O disco está sendo lançado hoje, 2 de setembro, um mês e meio após ter sido anunciado em 14 de julho pelo single que apresentou o rock anarquista Caos, presente de Rita Lee e Roberto de Carvalho (também com assinatura do filho Beto Lee).
Pelo olhar dos outros, é possível que Branco Mello, Sergio Britto e Tony Belotto – integrantes remanescentes da formação clássica dos Titãs, grupo que abarca atualmente, como músicos convidados, o guitarrista Beto Lee e o baterista Mario Fabre – vejam que é impossível analisar Olho furta-cor sem levar em conta que se trata de disco da banda paulistana que legou álbuns fundamentais do rock brasileiro da década de 1980, precisamente Cabeça dinossauro (1986) e Jesus não tem dentes no país dos benguelas (1987).
Sob tal prisma, o álbum Olho furta-cor sucumbe à qualquer comparação com discos da fase áurea dessa banda que pareceu recuperar momentaneamente o fôlego com Nheengatu (2014), álbum potente, o último do grupo com o vocalista, guitarrista e compositor Paulo Miklos, integrante que contribuía decisivamente para a produção autoral dos Titãs.

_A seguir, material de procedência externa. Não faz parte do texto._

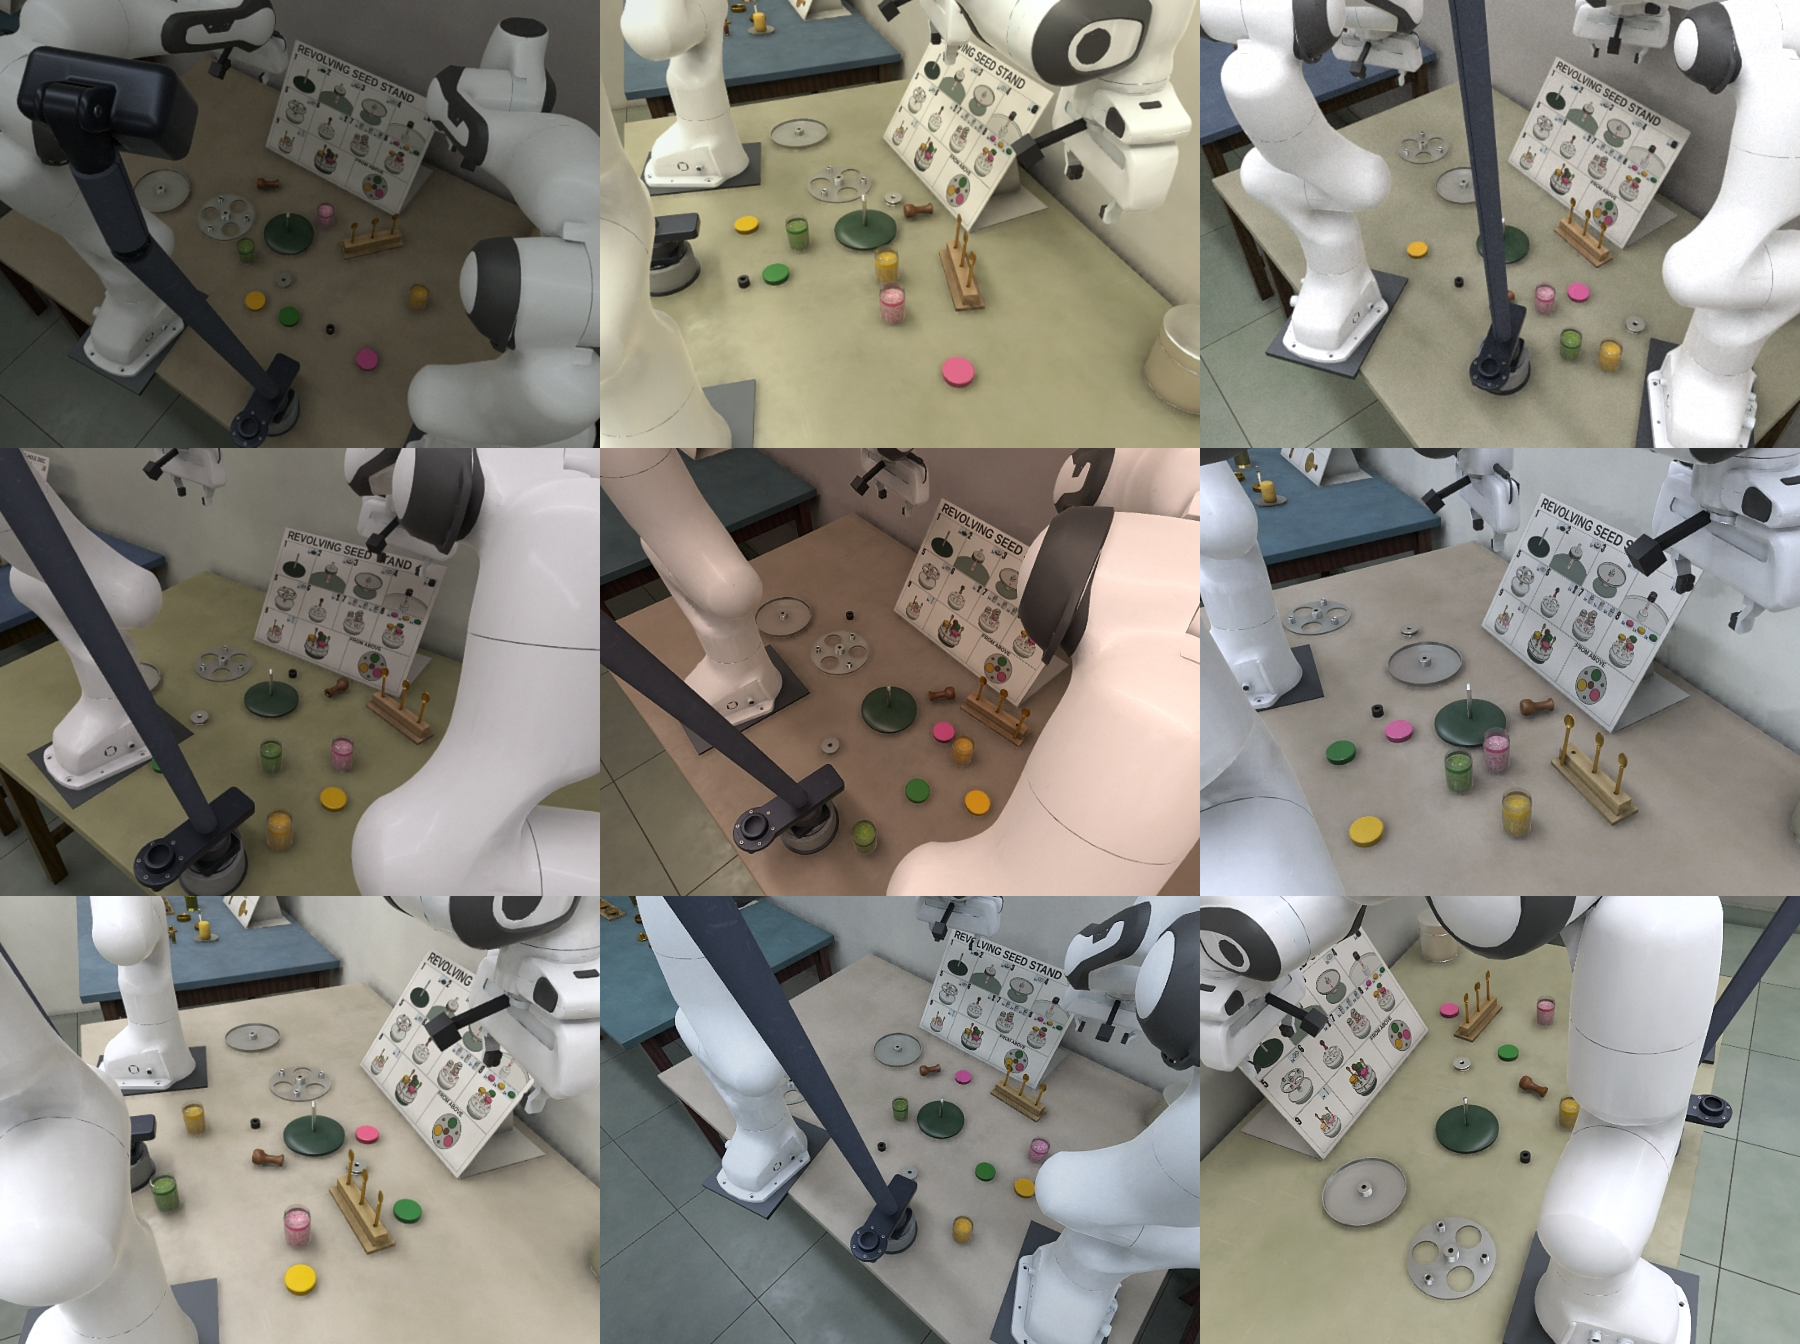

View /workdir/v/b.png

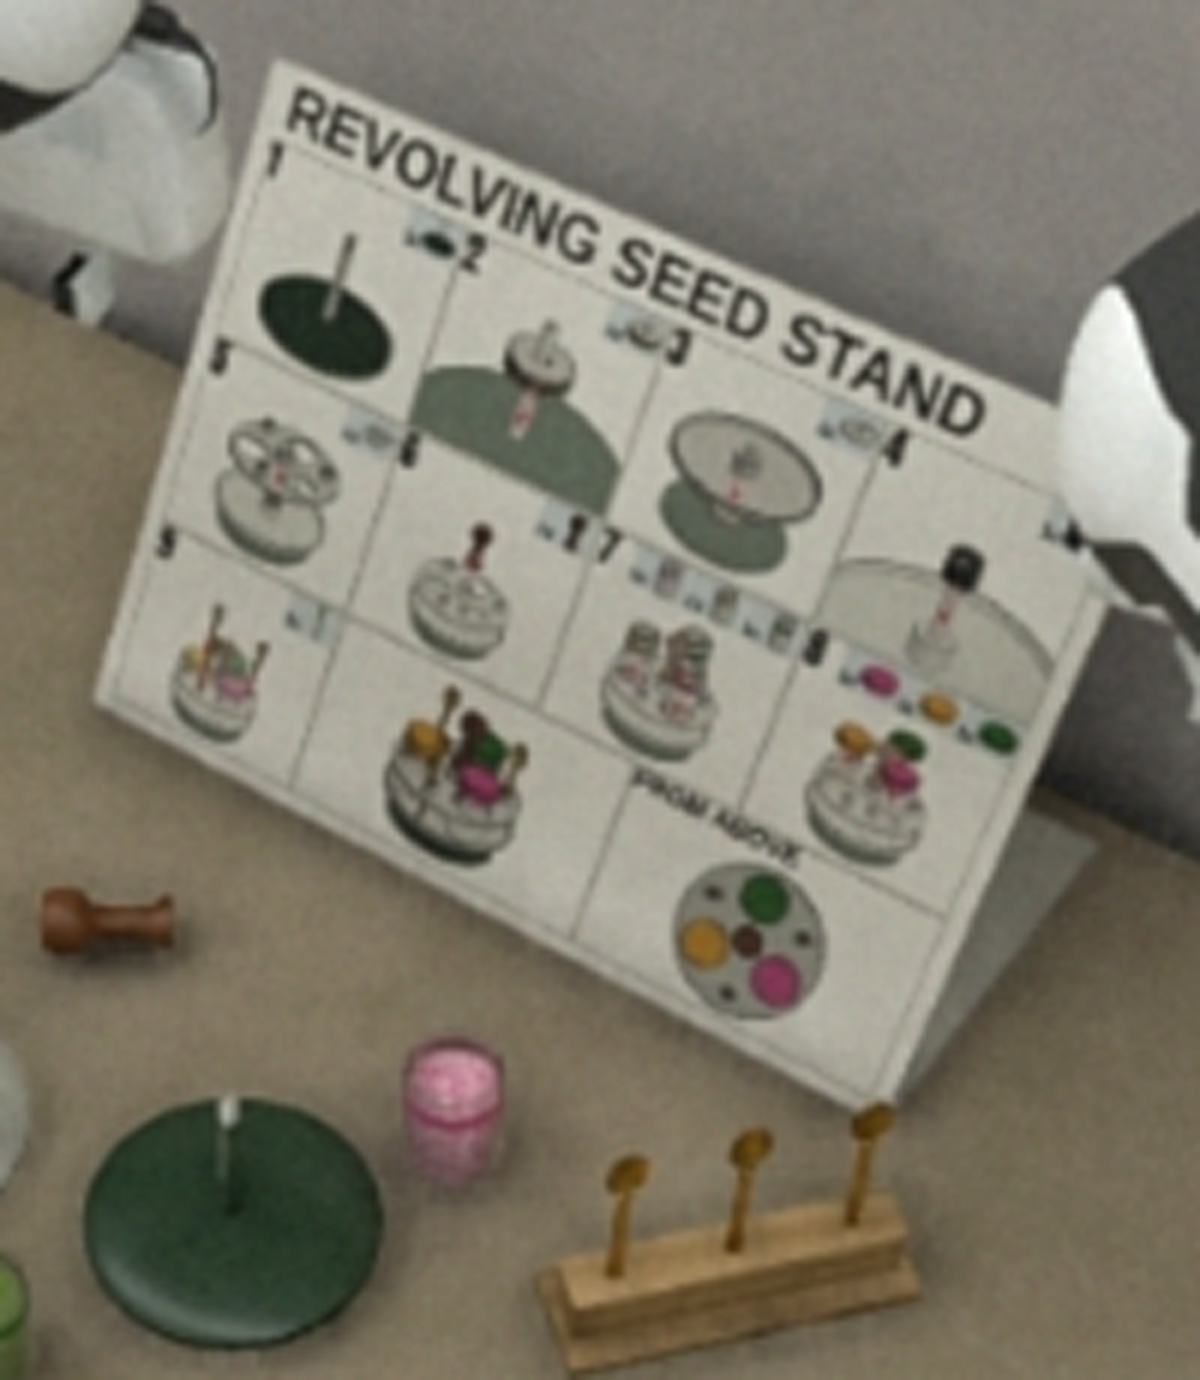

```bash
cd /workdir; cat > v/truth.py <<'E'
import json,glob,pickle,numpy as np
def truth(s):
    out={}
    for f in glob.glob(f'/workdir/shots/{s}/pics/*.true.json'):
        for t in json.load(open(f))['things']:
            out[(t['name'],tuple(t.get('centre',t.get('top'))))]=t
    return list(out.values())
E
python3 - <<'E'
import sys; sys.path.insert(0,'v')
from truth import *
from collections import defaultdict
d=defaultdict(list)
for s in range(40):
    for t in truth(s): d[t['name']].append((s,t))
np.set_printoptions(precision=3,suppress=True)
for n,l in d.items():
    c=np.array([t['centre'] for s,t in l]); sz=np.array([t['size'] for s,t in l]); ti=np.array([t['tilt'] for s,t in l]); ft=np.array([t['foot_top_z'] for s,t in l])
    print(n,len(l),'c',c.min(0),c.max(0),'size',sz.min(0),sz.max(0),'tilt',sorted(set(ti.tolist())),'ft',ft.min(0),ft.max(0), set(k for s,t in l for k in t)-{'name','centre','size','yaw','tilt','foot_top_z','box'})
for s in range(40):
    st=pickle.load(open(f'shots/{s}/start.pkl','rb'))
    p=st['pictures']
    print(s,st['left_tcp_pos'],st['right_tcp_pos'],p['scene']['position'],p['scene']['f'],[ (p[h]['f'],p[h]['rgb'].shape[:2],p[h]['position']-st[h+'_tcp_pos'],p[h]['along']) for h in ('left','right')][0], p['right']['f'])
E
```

Com a saída de Miklos em julho de 2016, Branco, Britto e Bellotto vem se esforçando para manter os Titãs nos trilhos. E, verdade seja dita, Olho furta-cor é disco digno. Pode estar longe de “traçar um paralelo entre a poesia concreta, a essência humana e o cenário político atual”, como alardeia a propaganda oficial do disco, mas tem lá alguns bons momentos entre as 14 faixas.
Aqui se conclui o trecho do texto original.